It’s Earth Day, so I’m going to encourage us all to not just think but also act green, but I have a different sort of green I’m aiming for as well. If Gunnison County can completely vaccinate 10,000 folks with a county address, we will move to “green” on our Coronameter.
We at Pat’s are doing our part in domino fashion: Kara got her second covid vaccine Tuesday; new guy Brayden (who started a month ago and will come work for us full-time as soon as he gets his degree in studio art from Western, still a liberal arts institution for now) gets his today; James gets his tomorrow. Vann, with a first name that starts with V and a last name that starts with T, is used to being at the end of the line; good thing, since his name came up near the end of the county database. He got his first shot last night after 6.

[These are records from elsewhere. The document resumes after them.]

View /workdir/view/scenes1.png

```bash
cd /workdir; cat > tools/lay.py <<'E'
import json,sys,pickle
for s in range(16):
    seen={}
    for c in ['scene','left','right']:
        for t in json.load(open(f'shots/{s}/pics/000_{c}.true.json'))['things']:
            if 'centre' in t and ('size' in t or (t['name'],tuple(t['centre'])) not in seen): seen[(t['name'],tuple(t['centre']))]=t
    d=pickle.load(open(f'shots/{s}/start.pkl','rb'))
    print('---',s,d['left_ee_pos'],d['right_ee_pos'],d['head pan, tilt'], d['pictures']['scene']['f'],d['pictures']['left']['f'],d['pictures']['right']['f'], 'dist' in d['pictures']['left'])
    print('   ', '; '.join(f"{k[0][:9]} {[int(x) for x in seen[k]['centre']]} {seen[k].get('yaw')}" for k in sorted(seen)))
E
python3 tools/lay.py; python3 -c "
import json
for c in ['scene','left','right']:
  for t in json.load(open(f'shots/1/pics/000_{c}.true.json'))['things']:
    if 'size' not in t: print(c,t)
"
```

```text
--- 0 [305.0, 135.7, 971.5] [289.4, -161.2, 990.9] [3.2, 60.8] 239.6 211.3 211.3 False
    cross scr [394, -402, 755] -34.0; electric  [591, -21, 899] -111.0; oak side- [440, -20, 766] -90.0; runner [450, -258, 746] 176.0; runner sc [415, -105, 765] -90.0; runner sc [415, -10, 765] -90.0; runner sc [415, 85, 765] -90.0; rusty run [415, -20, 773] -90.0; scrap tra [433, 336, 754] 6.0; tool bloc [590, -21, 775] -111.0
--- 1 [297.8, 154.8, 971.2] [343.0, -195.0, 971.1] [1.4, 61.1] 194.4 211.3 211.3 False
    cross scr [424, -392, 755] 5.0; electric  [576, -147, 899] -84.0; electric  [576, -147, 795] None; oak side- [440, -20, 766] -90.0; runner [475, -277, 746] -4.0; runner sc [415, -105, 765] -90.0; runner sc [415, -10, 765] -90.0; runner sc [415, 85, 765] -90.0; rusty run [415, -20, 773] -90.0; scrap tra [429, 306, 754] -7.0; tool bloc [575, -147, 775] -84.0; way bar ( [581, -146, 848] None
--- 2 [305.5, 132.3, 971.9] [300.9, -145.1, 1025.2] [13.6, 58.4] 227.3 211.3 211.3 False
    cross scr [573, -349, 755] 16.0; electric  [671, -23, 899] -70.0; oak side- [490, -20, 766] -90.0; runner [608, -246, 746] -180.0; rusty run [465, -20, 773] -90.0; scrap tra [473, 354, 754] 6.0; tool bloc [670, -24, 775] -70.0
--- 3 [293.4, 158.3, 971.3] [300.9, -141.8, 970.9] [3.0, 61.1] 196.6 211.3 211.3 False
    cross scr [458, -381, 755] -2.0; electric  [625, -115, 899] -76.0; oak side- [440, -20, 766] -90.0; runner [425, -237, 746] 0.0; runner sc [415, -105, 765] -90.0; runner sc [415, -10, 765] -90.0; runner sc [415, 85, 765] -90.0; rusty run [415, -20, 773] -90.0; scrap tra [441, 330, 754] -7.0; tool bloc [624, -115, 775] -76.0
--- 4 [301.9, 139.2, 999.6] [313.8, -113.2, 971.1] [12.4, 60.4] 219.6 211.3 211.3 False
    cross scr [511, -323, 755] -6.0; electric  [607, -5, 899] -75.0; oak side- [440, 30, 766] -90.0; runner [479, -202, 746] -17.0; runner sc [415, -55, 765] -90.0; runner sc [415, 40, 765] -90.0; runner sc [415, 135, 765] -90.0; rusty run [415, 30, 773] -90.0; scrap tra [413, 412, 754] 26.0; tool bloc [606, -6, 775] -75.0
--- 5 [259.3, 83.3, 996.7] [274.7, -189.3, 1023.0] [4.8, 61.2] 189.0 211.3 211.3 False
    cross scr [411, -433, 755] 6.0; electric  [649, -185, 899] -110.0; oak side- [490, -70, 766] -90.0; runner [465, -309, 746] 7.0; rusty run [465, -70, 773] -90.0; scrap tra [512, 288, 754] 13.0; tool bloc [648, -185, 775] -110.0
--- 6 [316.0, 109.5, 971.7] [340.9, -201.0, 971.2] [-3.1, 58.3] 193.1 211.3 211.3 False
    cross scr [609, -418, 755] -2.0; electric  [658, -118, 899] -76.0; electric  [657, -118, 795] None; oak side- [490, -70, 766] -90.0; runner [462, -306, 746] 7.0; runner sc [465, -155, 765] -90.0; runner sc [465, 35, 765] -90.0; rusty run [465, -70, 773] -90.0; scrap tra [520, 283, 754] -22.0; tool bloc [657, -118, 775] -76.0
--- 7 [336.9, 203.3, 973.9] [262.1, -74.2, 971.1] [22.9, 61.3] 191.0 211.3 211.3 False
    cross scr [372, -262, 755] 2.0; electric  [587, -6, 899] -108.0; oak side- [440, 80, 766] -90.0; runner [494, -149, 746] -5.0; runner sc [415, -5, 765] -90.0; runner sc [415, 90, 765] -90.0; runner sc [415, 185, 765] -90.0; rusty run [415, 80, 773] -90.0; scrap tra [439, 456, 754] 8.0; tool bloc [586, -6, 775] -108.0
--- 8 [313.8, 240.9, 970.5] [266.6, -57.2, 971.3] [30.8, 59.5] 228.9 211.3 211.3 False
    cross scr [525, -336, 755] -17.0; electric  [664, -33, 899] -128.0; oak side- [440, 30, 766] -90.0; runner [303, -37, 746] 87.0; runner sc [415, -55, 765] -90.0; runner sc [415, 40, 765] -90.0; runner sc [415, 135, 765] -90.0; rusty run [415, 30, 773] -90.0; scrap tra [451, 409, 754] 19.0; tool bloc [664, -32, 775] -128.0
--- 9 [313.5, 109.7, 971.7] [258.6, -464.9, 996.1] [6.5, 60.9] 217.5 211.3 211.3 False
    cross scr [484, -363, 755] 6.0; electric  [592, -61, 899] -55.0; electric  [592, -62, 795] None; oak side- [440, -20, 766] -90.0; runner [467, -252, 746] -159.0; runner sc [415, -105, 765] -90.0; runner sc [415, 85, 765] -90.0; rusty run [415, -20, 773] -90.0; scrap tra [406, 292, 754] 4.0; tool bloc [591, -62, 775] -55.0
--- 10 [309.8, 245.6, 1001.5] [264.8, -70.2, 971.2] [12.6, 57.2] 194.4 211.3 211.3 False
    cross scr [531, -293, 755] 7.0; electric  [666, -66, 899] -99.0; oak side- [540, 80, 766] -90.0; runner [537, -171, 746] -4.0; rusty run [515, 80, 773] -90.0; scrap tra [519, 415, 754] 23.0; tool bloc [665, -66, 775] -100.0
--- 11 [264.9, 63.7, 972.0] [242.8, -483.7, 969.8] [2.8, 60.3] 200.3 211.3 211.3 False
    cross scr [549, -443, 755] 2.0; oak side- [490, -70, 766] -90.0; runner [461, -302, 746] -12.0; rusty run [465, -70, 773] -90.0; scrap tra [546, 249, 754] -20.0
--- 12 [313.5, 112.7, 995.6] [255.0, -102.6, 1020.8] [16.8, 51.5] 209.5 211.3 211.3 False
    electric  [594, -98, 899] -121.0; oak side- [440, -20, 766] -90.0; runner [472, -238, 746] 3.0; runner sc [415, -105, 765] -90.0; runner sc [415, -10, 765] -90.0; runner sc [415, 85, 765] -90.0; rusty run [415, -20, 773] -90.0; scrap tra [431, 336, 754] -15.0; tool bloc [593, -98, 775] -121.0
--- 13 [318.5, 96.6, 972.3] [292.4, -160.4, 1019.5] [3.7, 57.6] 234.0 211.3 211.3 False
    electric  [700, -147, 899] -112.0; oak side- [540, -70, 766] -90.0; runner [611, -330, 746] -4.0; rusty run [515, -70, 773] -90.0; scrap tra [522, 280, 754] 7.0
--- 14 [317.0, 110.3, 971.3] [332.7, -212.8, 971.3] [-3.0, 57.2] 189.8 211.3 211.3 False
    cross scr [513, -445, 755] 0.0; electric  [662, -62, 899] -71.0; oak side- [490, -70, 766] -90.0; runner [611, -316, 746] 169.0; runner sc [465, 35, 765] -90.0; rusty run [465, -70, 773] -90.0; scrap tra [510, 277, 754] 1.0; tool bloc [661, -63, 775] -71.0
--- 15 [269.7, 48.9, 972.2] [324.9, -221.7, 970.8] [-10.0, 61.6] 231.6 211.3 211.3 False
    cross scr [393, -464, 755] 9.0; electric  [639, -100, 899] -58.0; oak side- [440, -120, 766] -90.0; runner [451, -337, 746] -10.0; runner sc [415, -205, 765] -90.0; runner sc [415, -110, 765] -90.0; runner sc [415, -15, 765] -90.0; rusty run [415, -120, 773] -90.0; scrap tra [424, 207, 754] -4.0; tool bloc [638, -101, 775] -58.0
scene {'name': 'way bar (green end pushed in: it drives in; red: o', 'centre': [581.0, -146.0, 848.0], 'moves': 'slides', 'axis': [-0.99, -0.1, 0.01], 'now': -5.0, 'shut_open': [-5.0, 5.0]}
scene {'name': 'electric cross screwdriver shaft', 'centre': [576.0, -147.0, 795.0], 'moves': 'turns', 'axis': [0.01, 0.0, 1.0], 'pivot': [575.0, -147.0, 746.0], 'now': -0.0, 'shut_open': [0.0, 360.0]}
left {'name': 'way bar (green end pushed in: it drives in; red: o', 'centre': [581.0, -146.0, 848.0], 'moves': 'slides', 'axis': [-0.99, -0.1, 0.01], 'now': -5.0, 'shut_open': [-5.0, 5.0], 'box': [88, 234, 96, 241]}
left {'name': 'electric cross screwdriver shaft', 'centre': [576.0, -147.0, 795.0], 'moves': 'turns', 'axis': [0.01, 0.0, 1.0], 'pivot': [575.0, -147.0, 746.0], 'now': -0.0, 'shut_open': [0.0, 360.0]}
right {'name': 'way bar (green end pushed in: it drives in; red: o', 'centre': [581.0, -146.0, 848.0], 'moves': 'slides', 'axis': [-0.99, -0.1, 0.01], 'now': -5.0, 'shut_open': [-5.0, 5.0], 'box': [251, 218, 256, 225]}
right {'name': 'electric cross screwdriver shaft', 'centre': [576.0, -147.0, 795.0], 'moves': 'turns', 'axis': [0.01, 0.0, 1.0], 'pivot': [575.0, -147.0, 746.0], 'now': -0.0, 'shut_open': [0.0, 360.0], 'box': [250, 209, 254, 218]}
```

Gilly and Jeff got their shots sometime back; I am one week post-vaccination. Everyone present and accounted for, and we are all part of the process to get Gunnison open again.
This week’s virtual town hall on Monday and the Tuesday morning business Zoom clarified the plan for me. “Green” on the Coronameter means everything open with only one qualifier. It means businesses can welcome all customers without limitations. Bars and restaurants can offer full seating, and can stay open their regular hours. Events can take place without restriction.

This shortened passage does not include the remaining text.